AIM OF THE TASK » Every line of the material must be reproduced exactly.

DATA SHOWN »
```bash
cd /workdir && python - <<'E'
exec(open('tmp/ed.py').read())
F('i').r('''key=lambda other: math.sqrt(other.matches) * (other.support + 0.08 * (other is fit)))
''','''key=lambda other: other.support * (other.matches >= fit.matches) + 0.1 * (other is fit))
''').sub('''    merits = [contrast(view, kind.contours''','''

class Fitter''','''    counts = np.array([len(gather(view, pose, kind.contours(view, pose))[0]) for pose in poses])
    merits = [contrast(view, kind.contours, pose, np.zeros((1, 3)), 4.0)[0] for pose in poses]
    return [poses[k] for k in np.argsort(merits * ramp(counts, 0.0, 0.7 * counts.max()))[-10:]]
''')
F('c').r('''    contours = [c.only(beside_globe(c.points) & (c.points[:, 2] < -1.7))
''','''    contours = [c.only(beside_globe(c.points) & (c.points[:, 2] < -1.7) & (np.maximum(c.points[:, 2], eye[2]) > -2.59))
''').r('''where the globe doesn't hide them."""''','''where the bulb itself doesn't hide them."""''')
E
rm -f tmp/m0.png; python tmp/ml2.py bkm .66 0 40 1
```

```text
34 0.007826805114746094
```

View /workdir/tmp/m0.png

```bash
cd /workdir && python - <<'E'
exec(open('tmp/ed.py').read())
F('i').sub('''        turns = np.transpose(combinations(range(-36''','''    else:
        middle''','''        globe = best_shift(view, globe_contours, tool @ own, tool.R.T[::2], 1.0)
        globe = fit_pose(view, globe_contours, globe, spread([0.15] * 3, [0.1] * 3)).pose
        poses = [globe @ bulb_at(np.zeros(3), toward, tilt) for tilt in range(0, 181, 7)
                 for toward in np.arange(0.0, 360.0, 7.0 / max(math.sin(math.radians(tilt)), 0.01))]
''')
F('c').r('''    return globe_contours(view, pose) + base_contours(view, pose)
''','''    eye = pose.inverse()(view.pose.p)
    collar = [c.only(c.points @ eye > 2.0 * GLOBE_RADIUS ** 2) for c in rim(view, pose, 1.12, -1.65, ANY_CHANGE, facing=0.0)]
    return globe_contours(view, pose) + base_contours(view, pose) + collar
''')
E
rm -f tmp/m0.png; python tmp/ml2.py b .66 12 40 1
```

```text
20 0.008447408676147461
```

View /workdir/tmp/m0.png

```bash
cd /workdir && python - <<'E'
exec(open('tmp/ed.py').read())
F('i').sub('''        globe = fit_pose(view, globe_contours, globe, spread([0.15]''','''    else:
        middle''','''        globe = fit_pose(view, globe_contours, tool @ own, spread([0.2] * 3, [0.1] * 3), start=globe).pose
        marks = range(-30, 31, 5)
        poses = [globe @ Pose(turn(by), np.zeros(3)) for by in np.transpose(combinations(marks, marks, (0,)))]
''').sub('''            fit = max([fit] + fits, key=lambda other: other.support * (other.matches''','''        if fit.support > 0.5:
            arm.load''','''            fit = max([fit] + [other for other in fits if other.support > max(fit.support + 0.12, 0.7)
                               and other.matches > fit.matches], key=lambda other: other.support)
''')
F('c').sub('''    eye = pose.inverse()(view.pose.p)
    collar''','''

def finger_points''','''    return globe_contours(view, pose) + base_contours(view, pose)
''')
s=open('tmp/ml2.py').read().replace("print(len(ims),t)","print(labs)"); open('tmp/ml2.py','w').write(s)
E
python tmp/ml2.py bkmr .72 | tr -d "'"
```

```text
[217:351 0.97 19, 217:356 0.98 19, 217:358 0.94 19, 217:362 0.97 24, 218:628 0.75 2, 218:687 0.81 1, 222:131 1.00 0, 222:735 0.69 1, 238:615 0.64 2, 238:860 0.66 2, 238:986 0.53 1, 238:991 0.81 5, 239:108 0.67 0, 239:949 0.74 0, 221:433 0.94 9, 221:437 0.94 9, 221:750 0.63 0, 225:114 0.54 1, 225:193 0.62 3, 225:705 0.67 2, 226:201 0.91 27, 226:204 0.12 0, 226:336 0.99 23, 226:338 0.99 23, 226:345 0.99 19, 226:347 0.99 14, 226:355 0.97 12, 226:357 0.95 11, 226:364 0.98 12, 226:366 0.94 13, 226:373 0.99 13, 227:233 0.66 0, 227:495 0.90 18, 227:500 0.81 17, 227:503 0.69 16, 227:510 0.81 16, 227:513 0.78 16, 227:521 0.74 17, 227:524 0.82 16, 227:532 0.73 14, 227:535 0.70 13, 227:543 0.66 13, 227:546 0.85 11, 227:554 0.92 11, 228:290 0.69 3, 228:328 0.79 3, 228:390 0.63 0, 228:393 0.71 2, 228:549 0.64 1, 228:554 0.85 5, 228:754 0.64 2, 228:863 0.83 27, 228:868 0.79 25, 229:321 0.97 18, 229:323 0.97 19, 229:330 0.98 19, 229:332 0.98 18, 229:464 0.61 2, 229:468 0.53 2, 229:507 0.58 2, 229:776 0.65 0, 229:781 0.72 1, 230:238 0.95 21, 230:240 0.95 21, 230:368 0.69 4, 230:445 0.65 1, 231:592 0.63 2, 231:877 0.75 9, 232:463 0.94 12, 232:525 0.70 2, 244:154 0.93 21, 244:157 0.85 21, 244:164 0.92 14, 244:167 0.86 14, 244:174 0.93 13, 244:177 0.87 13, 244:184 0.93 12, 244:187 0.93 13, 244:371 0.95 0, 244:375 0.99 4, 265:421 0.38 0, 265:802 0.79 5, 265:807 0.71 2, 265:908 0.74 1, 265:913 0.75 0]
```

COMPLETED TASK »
```bash
cd /workdir && python - <<'E'
exec(open('tmp/ed.py').read())
F('i').r('''key=lambda other: math.sqrt(other.matches) * (other.support + 0.08 * (other is fit)))
''','''key=lambda other: other.support * (other.matches >= fit.matches) + 0.1 * (other is fit))
''').sub('''    merits = [contrast(view, kind.contours''','''

class Fitter''','''    counts = np.array([len(gather(view, pose, kind.contours(view, pose))[0]) for pose in poses])
    merits = [contrast(view, kind.contours, pose, np.zeros((1, 3)), 4.0)[0] for pose in poses]
    return [poses[k] for k in np.argsort(merits * ramp(counts, 0.0, 0.7 * counts.max()))[-10:]]
''')
F('c').r('''    contours = [c.only(beside_globe(c.points) & (c.points[:, 2] < -1.7))
''','''    contours = [c.only(beside_globe(c.points) & (c.points[:, 2] < -1.7) & (np.maximum(c.points[:, 2], eye[2]) > -2.59))
''').r('''where the globe doesn't hide them."""''','''where the bulb itself doesn't hide them."""''')
E
rm -f tmp/m0.png; python tmp/ml2.py bkm .66 0 40 1
```

```text
34 0.007826805114746094
```

View /workdir/tmp/m0.png

```bash
cd /workdir && python - <<'E'
exec(open('tmp/ed.py').read())
F('i').sub('''        turns = np.transpose(combinations(range(-36''','''    else:
        middle''','''        globe = best_shift(view, globe_contours, tool @ own, tool.R.T[::2], 1.0)
        globe = fit_pose(view, globe_contours, globe, spread([0.15] * 3, [0.1] * 3)).pose
        poses = [globe @ bulb_at(np.zeros(3), toward, tilt) for tilt in range(0, 181, 7)
                 for toward in np.arange(0.0, 360.0, 7.0 / max(math.sin(math.radians(tilt)), 0.01))]
''')
F('c').r('''    return globe_contours(view, pose) + base_contours(view, pose)
''','''    eye = pose.inverse()(view.pose.p)
    collar = [c.only(c.points @ eye > 2.0 * GLOBE_RADIUS ** 2) for c in rim(view, pose, 1.12, -1.65, ANY_CHANGE, facing=0.0)]
    return globe_contours(view, pose) + base_contours(view, pose) + collar
''')
E
rm -f tmp/m0.png; python tmp/ml2.py b .66 12 40 1
```

```text
20 0.008447408676147461
```

View /workdir/tmp/m0.png

```bash
cd /workdir && python - <<'E'
exec(open('tmp/ed.py').read())
F('i').sub('''        globe = fit_pose(view, globe_contours, globe, spread([0.15]''','''    else:
        middle''','''        globe = fit_pose(view, globe_contours, tool @ own, spread([0.2] * 3, [0.1] * 3), start=globe).pose
        marks = range(-30, 31, 5)
        poses = [globe @ Pose(turn(by), np.zeros(3)) for by in np.transpose(combinations(marks, marks, (0,)))]
''').sub('''            fit = max([fit] + fits, key=lambda other: other.support * (other.matches''','''        if fit.support > 0.5:
            arm.load''','''            fit = max([fit] + [other for other in fits if other.support > max(fit.support + 0.12, 0.7)
                               and other.matches > fit.matches], key=lambda other: other.support)
''')
F('c').sub('''    eye = pose.inverse()(view.pose.p)
    collar''','''

def finger_points''','''    return globe_contours(view, pose) + base_contours(view, pose)
''')
s=open('tmp/ml2.py').read().replace("print(len(ims),t)","print(labs)"); open('tmp/ml2.py','w').write(s)
E
python tmp/ml2.py bkmr .72 | tr -d "'"
```

```text
[217:351 0.97 19, 217:356 0.98 19, 217:358 0.94 19, 217:362 0.97 24, 218:628 0.75 2, 218:687 0.81 1, 222:131 1.00 0, 222:735 0.69 1, 238:615 0.64 2, 238:860 0.66 2, 238:986 0.53 1, 238:991 0.81 5, 239:108 0.67 0, 239:949 0.74 0, 221:433 0.94 9, 221:437 0.94 9, 221:750 0.63 0, 225:114 0.54 1, 225:193 0.62 3, 225:705 0.67 2, 226:201 0.91 27, 226:204 0.12 0, 226:336 0.99 23, 226:338 0.99 23, 226:345 0.99 19, 226:347 0.99 14, 226:355 0.97 12, 226:357 0.95 11, 226:364 0.98 12, 226:366 0.94 13, 226:373 0.99 13, 227:233 0.66 0, 227:495 0.90 18, 227:500 0.81 17, 227:503 0.69 16, 227:510 0.81 16, 227:513 0.78 16, 227:521 0.74 17, 227:524 0.82 16, 227:532 0.73 14, 227:535 0.70 13, 227:543 0.66 13, 227:546 0.85 11, 227:554 0.92 11, 228:290 0.69 3, 228:328 0.79 3, 228:390 0.63 0, 228:393 0.71 2, 228:549 0.64 1, 228:554 0.85 5, 228:754 0.64 2, 228:863 0.83 27, 228:868 0.79 25, 229:321 0.97 18, 229:323 0.97 19, 229:330 0.98 19, 229:332 0.98 18, 229:464 0.61 2, 229:468 0.53 2, 229:507 0.58 2, 229:776 0.65 0, 229:781 0.72 1, 230:238 0.95 21, 230:240 0.95 21, 230:368 0.69 4, 230:445 0.65 1, 231:592 0.63 2, 231:877 0.75 9, 232:463 0.94 12, 232:525 0.70 2, 244:154 0.93 21, 244:157 0.85 21, 244:164 0.92 14, 244:167 0.86 14, 244:174 0.93 13, 244:177 0.87 13, 244:184 0.93 12, 244:187 0.93 13, 244:371 0.95 0, 244:375 0.99 4, 265:421 0.38 0, 265:802 0.79 5, 265:807 0.71 2, 265:908 0.74 1, 265:913 0.75 0]
```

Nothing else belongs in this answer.